Rev. Richard P. McBrien on the 08 Elections
Immaculate Conception– Solemnity Monday, December 8, 2008
From The Tidings, Los Angeles, Ca. Perspectives, November 21-28, 2008, p. 14:
There are at least three important lessons for their pastoral leadership to absorb. First, Catholic voters are paying less and less attention to the urgings of some of the Conference’s most theologically rigid and politically partisan bishops. Catholics this year returned to their traditional allegiance to the Democratic Party by a margin 53-45%. And Hispanic voters, most of whom are Catholics, supported the Democratic ticket by an astonishing margin of 66-31%.
This was in spite of the efforts of a vocal handful of bishops, including Archbishop Charles Chaput of Denver and Bishop Joseph Martino of Scranton, to try to persuade Catholics that a vote for the Democratic ticket was tantamount to a vote for abortion and, therefore, gravely sinful….
By an overwhelming margin of some 60%, voters this year identified the economy as their number one concern. The issues which right-wing pressure groups tried to use on fellow Catholics with voter guides, - abortion, gay marriage, homosexuality, embryonic stem-cell research – gained little or no traction this time around.
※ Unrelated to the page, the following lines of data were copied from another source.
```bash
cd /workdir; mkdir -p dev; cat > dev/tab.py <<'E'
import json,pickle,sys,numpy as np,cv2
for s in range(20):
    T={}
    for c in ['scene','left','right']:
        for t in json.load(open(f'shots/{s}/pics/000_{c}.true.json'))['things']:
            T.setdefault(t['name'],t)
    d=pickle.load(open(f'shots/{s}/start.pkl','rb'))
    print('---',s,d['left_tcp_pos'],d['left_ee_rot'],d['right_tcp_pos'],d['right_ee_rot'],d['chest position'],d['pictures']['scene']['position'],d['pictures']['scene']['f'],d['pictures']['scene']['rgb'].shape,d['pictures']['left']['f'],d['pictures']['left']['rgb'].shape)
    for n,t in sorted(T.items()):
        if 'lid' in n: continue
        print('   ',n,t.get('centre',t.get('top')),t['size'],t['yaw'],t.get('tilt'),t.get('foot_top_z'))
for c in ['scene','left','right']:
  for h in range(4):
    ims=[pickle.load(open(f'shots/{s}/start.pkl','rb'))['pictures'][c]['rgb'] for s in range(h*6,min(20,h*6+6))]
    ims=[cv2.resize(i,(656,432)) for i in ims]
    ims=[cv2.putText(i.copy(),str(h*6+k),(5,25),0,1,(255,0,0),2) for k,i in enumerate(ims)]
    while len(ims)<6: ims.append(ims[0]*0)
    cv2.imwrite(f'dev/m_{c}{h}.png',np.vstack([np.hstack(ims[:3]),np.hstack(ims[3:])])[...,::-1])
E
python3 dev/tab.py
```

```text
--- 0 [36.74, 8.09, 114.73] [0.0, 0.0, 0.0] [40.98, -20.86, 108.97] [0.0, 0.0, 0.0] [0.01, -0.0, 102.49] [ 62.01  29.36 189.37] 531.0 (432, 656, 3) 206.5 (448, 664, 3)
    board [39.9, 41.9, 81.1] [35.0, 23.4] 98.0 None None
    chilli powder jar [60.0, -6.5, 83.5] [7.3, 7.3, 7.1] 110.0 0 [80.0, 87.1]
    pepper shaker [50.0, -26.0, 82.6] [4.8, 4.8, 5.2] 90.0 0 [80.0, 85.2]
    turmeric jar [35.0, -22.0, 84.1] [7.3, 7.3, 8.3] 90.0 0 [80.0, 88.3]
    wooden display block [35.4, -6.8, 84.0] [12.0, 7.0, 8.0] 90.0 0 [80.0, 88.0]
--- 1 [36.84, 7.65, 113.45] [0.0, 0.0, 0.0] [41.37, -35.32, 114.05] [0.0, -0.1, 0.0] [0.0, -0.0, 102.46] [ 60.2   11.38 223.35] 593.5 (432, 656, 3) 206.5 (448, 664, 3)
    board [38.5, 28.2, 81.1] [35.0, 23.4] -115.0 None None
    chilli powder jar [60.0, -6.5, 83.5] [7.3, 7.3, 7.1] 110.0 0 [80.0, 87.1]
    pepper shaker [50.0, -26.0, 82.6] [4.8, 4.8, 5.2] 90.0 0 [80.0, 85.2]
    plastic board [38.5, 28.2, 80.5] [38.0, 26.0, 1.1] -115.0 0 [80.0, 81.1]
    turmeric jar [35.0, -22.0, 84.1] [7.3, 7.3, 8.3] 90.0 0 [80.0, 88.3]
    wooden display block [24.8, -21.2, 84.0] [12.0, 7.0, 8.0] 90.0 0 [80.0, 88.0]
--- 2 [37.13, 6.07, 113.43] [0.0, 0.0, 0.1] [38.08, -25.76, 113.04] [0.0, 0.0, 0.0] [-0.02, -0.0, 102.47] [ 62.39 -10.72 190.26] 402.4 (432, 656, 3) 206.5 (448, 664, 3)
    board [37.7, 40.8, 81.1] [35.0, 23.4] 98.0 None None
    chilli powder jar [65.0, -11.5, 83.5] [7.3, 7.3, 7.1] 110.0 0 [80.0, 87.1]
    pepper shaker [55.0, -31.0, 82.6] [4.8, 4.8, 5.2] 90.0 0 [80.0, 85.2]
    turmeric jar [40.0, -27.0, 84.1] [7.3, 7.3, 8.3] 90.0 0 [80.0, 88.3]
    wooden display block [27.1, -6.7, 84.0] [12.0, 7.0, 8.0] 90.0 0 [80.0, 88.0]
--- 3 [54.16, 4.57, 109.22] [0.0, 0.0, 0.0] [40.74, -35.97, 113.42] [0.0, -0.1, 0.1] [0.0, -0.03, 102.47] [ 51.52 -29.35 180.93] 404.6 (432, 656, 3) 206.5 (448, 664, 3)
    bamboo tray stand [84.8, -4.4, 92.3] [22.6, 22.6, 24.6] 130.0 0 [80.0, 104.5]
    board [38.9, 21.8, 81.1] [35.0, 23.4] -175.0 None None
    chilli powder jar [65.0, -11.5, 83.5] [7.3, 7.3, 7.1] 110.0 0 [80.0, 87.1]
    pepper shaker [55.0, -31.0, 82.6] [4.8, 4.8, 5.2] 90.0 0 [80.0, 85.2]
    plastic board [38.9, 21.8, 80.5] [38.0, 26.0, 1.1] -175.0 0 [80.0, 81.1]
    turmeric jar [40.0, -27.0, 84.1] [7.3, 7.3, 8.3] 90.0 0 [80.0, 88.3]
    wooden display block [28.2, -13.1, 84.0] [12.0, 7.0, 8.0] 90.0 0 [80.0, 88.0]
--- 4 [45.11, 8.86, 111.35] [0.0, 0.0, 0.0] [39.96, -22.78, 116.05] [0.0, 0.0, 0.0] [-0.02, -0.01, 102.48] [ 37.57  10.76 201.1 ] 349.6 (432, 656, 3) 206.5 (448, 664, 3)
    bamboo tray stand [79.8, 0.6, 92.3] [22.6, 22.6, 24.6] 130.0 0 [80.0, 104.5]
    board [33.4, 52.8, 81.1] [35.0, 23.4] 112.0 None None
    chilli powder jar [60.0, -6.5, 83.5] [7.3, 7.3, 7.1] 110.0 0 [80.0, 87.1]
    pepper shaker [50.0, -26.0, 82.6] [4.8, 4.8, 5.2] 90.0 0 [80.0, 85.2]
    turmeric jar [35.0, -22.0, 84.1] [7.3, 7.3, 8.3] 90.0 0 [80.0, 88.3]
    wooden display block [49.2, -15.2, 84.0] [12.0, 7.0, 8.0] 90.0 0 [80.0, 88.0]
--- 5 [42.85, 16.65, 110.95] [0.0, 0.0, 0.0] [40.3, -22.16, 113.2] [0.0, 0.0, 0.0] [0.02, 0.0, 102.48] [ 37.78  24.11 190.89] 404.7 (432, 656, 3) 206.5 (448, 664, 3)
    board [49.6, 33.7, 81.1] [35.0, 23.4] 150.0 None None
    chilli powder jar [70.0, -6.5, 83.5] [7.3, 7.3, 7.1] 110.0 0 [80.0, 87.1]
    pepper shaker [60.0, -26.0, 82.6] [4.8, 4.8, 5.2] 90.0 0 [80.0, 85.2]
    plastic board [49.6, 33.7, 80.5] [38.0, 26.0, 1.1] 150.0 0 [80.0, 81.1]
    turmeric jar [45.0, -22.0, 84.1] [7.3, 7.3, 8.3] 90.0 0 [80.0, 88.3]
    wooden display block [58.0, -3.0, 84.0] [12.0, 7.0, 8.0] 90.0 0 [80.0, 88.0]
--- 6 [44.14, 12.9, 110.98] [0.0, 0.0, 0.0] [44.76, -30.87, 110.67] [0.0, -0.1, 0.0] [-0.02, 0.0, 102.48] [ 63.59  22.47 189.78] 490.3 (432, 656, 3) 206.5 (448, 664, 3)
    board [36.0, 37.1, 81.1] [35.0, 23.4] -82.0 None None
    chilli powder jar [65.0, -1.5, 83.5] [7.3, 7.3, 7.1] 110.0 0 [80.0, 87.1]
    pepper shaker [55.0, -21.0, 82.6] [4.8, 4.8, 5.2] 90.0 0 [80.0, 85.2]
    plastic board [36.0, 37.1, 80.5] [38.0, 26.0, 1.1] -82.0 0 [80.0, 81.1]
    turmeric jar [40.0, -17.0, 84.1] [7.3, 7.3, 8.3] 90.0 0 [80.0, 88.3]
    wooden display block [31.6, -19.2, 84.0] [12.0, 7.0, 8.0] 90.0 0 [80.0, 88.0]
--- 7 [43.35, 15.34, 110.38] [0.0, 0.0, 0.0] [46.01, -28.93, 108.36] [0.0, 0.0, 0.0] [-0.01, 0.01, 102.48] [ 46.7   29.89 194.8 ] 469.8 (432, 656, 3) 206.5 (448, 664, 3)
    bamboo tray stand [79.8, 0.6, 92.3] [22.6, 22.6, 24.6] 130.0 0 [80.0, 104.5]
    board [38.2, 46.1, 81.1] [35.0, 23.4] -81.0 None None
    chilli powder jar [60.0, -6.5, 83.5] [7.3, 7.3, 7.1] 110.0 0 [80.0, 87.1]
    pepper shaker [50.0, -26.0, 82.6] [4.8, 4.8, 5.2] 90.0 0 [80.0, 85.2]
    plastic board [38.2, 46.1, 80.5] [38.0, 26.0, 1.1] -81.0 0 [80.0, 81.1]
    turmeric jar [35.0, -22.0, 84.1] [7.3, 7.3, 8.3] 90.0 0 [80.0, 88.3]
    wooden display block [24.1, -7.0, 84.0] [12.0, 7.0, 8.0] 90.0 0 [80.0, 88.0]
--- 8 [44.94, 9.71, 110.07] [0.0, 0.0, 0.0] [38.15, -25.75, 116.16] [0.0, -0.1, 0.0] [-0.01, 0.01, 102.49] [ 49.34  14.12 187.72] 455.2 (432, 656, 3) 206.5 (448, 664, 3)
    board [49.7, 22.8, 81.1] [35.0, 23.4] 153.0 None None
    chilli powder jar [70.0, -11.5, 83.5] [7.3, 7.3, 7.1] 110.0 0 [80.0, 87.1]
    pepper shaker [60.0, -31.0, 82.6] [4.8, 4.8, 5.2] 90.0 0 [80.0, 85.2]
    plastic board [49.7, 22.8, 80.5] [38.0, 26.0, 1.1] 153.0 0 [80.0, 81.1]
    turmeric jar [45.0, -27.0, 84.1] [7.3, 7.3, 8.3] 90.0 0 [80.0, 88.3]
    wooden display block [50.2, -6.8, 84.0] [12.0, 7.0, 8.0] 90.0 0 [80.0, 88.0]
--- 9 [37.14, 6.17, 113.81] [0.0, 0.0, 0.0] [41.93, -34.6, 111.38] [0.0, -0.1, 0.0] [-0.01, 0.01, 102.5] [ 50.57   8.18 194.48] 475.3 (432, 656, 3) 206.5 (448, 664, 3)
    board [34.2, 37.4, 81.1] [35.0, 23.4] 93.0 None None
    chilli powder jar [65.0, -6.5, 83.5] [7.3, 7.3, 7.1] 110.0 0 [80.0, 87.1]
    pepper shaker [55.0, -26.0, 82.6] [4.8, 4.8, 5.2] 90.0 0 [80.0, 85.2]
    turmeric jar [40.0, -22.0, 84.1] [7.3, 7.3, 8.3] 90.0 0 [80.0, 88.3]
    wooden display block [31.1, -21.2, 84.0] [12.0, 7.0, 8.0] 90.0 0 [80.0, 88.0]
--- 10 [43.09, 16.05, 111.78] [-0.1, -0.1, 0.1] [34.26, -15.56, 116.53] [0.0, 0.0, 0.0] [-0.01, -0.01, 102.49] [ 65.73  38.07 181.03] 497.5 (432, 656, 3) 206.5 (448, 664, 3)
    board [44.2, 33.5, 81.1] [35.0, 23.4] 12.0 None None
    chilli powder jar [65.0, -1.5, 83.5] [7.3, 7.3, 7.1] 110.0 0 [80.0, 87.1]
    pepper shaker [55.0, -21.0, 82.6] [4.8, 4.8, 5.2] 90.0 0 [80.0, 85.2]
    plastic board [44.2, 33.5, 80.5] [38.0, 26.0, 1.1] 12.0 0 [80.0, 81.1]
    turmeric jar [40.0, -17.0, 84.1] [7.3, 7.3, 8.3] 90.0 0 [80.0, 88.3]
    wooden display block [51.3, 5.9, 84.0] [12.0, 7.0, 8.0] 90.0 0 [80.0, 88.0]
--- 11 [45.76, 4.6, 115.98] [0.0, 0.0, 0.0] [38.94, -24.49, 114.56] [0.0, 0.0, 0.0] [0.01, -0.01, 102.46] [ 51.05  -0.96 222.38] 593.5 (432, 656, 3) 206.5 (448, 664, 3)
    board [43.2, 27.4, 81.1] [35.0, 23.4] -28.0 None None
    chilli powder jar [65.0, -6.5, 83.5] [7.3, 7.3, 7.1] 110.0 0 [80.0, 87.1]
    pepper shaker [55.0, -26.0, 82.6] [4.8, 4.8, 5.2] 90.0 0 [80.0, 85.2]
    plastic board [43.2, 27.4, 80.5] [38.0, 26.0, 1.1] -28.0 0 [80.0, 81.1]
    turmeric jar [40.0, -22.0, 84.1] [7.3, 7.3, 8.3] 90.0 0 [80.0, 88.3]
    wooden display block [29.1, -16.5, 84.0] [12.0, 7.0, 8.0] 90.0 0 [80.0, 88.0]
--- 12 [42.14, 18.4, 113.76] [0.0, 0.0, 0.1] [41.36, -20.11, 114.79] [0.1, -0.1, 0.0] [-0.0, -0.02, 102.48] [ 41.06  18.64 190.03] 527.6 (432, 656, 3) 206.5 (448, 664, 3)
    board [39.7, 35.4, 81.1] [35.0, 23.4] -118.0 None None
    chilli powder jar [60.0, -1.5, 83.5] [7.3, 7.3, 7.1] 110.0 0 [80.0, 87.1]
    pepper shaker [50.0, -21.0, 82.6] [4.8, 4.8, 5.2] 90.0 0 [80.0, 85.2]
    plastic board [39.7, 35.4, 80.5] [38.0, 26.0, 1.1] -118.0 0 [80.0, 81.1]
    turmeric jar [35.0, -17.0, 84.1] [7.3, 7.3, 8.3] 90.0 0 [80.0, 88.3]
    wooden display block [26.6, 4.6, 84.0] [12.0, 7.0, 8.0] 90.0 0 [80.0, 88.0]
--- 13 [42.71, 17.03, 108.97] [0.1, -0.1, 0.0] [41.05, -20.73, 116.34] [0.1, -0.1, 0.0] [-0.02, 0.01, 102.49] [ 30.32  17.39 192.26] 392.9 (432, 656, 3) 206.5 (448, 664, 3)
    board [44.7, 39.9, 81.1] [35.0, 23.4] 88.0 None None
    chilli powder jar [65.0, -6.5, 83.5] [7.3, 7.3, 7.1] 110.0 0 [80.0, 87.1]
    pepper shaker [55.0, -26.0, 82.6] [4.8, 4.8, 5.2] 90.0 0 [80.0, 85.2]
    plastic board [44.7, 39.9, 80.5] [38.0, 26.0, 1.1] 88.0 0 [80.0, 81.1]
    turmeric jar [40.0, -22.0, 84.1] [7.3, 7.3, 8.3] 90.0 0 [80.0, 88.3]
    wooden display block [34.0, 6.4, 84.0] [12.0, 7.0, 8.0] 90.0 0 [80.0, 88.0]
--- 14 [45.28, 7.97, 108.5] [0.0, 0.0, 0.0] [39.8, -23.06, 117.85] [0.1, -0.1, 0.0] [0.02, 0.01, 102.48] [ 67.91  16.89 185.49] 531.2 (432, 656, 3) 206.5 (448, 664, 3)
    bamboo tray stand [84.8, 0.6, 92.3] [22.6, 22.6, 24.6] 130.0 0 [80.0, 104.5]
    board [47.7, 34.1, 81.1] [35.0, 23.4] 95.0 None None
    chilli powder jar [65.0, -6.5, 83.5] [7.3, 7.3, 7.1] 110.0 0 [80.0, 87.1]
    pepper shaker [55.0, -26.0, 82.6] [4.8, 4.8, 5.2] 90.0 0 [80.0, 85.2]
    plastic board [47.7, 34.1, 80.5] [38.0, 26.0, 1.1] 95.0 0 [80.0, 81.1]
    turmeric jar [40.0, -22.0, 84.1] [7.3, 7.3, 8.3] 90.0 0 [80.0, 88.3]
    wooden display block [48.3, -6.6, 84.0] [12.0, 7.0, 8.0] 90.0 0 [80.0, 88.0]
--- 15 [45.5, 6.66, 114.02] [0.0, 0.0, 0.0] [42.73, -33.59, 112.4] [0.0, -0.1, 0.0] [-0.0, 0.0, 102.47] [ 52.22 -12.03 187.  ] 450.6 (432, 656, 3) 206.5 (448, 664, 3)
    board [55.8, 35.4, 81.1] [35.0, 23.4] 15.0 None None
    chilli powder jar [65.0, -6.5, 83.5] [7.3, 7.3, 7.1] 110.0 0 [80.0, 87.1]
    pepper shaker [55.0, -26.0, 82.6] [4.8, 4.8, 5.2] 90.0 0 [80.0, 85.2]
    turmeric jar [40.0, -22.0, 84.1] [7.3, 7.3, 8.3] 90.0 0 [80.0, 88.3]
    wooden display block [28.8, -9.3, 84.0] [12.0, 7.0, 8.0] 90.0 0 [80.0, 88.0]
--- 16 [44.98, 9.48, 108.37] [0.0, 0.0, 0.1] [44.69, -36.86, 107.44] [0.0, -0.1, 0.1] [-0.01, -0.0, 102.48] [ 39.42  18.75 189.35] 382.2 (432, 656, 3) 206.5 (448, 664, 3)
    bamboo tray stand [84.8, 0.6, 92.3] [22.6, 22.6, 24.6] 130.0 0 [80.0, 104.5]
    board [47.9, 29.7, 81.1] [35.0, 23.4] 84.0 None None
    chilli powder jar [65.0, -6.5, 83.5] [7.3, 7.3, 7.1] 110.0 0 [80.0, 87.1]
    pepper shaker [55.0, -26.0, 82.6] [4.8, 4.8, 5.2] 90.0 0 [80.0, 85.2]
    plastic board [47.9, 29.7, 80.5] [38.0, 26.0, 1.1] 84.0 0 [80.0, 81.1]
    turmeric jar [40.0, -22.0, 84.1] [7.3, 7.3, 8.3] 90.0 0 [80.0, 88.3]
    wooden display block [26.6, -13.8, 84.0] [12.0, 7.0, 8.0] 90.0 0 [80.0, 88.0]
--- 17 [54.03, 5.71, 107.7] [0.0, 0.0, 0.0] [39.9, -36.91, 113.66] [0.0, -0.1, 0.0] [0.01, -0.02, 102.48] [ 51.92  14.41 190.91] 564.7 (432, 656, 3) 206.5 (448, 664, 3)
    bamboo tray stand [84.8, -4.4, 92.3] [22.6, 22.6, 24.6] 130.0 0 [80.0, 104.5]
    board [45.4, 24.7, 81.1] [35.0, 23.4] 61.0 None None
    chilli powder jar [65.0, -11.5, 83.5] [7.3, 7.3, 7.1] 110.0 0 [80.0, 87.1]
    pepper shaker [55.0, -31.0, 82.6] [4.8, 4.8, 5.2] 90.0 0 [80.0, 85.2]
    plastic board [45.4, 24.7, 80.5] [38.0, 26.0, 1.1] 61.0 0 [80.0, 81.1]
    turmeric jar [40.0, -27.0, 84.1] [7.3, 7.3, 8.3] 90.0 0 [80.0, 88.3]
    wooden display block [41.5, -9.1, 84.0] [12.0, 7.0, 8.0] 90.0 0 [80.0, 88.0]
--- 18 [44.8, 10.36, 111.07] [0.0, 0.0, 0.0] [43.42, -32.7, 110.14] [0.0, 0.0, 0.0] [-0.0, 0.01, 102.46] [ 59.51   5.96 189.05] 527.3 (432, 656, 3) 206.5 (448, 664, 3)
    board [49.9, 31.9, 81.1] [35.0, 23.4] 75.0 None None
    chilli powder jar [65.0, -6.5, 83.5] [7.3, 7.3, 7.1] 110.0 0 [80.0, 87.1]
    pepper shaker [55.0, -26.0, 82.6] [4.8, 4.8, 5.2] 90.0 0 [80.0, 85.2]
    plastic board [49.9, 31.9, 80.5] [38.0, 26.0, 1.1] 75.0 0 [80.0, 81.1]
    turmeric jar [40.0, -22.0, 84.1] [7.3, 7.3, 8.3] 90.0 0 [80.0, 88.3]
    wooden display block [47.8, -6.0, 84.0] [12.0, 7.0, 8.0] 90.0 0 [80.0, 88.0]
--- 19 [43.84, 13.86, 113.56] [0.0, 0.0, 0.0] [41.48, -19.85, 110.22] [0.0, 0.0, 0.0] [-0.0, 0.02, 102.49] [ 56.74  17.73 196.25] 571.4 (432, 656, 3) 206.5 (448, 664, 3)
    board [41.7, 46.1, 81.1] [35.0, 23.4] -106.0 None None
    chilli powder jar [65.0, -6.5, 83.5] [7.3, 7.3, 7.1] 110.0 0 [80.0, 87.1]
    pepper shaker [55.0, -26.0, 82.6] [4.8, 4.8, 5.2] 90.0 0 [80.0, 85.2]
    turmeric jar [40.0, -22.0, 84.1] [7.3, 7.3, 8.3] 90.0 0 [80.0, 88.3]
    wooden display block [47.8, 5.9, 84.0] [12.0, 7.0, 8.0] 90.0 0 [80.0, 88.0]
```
The vocal minority of bishops have to ask themselves whether their one-issue approach is actually counterproductive… This year, in any case, their narrow approach to life issues has stirred other pro-life Catholics to fight back and to reject the focus on the abortion issue to the practical exclusion of all others.
Second, there is also a question to be put to the all-too-silent majority of bishops who have failed to remind Catholic voters that the Bishops’ Conference supports a “consistent ethic of life” approach to moral issues; that it has gone record as neither endorsing nor opposing candidates for public office; and that it insists that the Catholic Church is not a one-issue Church, notwithstanding the moral urgency of the abortion issue...
The media and many in the general public do not usually make a distinction between the personal views of the few outspoken bishops and official teachings and policies of the entire Bishops’ Conference.
In the future, Conference leaders must make it unmistakably clear that, while individual bishop are free to issue statements, and take stands within and for their own dioceses, and indeed that their views are contrary to the stated teachings and policies of the Conference itself.
Third, beyond the concern for political and moral credibility and effectiveness, there are other, equally significant statistics to drawn from the recent presidential election. The Democratic ticket won the support of 66% of voters between the ages of 18 and 29, and 57 % between the ages of 30 to 44. …
Can our leadership not make a more concerted effort to understand the thinking of under -45 Catholics? … The sexual-abuse scandal in the priesthood has had a devastating effect on the credibility of our bishops. They must take care not to worsen the problem.
George H. Kubeck,
P.S. Is it possible that the flawed religious reality mindset that produced the sex scandal is the same one that kept two-thirds of the bishops silent? Let Pope Benedict XVI decide!